In Eastern Asia, Chinese President Xi Jinping and his administration are pleading with other countries and changing policies to boost international use of the yuan over the greenback. In early April, the People’s Bank of China (PBOC) expanded its cross-border financial services in Vietnam and Cambodia through China UnionPay, a financial services network controlled by the central bank.

The UnionPay expansion includes QR-code-based payment systems that allow tourists and small businesses to use QR codes instead of dollars in daily transactions. Simultaneously, the PBOC’s offshore yuan swap lines with foreign central banks reached a record 4.3 trillion yuan ($591.2 billion) in February. 

The PBOC also pledged to strengthen its proprietary international payment system, CIPS, and advance the integration of blockchain technology, the foundation of China’s digital yuan.

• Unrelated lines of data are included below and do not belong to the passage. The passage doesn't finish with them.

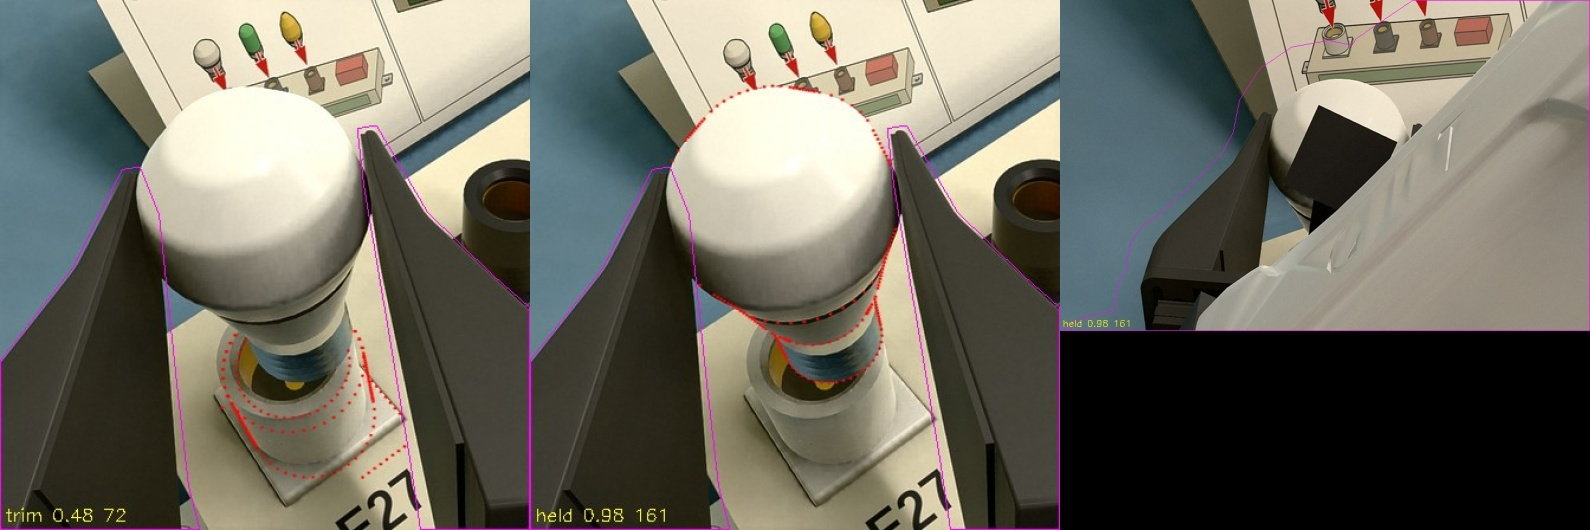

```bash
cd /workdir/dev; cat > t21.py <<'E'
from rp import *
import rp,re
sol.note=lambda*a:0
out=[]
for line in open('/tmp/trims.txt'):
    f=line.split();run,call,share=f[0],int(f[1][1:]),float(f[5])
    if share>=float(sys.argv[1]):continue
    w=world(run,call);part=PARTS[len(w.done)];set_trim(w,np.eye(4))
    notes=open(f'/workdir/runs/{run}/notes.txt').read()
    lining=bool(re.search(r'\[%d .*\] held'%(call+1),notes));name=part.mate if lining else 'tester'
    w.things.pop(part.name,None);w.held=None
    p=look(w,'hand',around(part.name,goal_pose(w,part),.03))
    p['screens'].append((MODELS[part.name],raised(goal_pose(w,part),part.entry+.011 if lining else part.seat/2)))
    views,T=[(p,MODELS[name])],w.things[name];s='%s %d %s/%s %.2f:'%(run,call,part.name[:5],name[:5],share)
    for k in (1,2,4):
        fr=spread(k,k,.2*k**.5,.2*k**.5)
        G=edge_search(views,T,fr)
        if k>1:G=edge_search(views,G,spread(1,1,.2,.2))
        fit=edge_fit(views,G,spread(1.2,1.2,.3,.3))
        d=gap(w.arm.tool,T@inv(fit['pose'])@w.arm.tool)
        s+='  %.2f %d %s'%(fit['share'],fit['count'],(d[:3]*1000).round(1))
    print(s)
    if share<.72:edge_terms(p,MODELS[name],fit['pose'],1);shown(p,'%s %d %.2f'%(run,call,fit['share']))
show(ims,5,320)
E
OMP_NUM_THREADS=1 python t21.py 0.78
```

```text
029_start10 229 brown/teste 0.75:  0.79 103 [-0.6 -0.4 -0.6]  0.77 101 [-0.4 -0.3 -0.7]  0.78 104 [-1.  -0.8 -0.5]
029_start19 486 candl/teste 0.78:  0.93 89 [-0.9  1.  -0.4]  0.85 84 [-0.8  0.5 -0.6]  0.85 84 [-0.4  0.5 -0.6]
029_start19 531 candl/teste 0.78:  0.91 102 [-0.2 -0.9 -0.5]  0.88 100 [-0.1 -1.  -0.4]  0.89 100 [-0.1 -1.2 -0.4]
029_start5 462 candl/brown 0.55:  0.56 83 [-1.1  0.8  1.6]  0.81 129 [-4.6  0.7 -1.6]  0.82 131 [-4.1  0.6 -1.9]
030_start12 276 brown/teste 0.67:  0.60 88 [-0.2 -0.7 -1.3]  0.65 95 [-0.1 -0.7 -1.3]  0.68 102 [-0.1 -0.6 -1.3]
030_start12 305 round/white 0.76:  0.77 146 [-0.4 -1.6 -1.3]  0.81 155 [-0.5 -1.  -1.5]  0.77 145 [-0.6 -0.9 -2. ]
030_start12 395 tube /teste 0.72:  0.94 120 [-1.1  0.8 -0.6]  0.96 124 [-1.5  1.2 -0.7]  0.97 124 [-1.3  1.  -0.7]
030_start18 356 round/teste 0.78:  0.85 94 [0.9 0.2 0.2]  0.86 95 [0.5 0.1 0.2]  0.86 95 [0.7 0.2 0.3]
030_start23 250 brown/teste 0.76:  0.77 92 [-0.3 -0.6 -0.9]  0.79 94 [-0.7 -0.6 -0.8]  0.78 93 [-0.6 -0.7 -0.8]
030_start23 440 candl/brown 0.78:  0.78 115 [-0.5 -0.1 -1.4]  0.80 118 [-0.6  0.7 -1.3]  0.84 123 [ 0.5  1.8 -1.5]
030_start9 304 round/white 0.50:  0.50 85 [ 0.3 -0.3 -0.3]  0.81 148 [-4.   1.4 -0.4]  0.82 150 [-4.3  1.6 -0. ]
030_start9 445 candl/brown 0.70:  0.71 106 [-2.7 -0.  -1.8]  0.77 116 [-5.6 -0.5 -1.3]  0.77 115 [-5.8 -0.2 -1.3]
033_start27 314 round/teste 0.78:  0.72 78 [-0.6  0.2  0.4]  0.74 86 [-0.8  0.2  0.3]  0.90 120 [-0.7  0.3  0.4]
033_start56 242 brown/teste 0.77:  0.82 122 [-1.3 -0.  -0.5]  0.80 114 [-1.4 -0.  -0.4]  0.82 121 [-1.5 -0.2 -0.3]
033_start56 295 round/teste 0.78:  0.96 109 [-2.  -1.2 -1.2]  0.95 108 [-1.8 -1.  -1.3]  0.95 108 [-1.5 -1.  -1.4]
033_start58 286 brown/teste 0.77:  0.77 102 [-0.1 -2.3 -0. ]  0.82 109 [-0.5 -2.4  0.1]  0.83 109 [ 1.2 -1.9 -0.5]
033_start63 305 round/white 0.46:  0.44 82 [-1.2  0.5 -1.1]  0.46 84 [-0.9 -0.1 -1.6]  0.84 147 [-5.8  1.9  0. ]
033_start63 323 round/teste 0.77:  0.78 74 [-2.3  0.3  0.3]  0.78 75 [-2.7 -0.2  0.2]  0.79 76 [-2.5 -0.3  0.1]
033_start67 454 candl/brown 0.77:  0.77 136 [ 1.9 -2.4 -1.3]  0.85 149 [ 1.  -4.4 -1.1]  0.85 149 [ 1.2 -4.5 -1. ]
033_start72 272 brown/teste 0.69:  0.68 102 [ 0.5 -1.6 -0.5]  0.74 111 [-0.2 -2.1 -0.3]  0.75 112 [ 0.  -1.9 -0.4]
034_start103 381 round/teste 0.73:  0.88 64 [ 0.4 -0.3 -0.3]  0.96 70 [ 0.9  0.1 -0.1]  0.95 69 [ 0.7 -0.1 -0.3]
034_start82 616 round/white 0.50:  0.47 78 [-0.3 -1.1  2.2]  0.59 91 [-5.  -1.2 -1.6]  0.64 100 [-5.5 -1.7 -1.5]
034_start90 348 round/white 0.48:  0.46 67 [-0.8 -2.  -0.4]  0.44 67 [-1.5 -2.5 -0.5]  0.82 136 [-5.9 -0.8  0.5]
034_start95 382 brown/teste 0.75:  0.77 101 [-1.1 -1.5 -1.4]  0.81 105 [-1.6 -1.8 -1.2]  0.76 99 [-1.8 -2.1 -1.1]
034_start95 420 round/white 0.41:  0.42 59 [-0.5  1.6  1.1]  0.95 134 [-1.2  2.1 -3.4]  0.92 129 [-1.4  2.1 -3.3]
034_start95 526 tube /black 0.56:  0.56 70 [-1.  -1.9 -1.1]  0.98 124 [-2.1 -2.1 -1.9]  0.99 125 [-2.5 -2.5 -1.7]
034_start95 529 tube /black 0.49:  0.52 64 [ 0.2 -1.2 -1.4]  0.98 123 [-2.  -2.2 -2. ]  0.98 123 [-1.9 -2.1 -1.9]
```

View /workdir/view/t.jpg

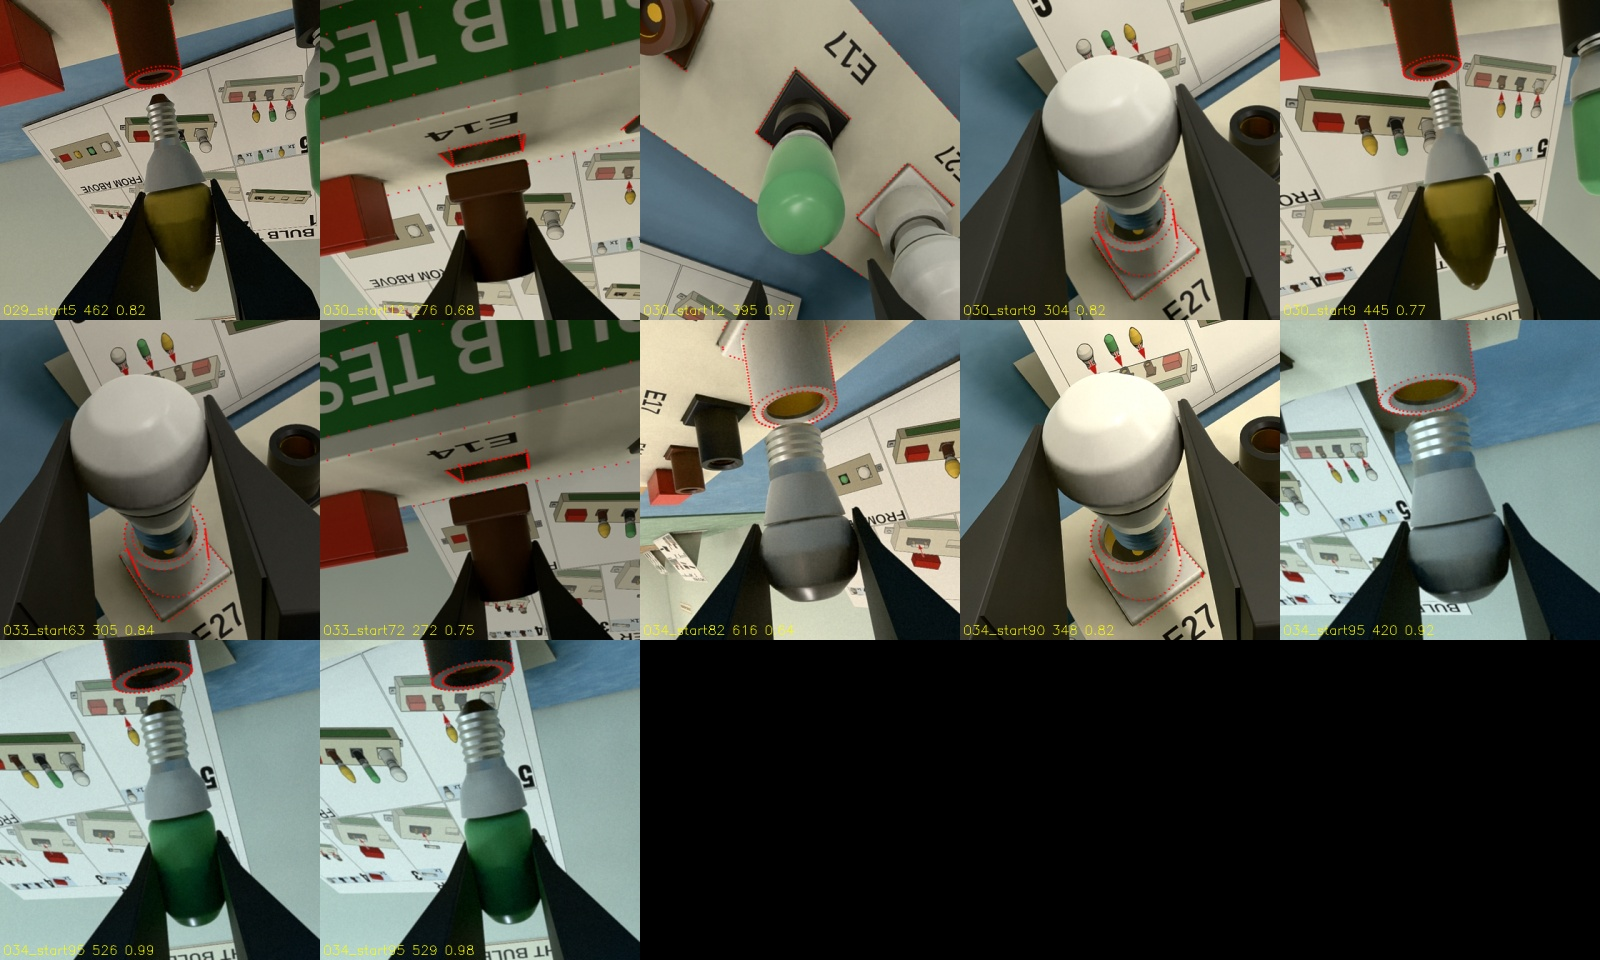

Meanwhile, Bloomberg’s dollar index has dropped more than 7% since peaking in February, after demand across the $7.5 trillion-per-day foreign exchange market weakens by the day. 

“The United States weaponizing tariffs has cast doubt over US asset safety,” said E. Yongjian, vice general manager of the Bank of Communications’ research department. “That, in turn, has made yuan assets more attractive, and will help broaden cross-border use of the Chinese currency.”

Trump 2.0 tariffs are breaking USD dominance

Since returning to office on January 20, President Donald Trump has implemented the highest tariff barriers around the US economy in over a century. His targets have mostly been countries that do business with China, a strategy that economists believe will hurt the dollar’s dominance as a reserve currency.

At a recent press conference, PBOC Vice Governor Lu Lei said that protectionism and trade friction with the US are forcing Chinese companies investing overseas to move shop away from the West. 

“Unilateralism, protectionism … and higher tariffs impact the global supply chain,” he reckoned.

Officials within China’s National Development and Reform Commission, like researcher Qu Fengjie, see a scenario in which China outpaces the US in global influence. In what he called “East Rising and West Declining,” Fengjie predicts that cutting the supply chain would favor a stronger yuan and help China “break the old order of the international monetary system.”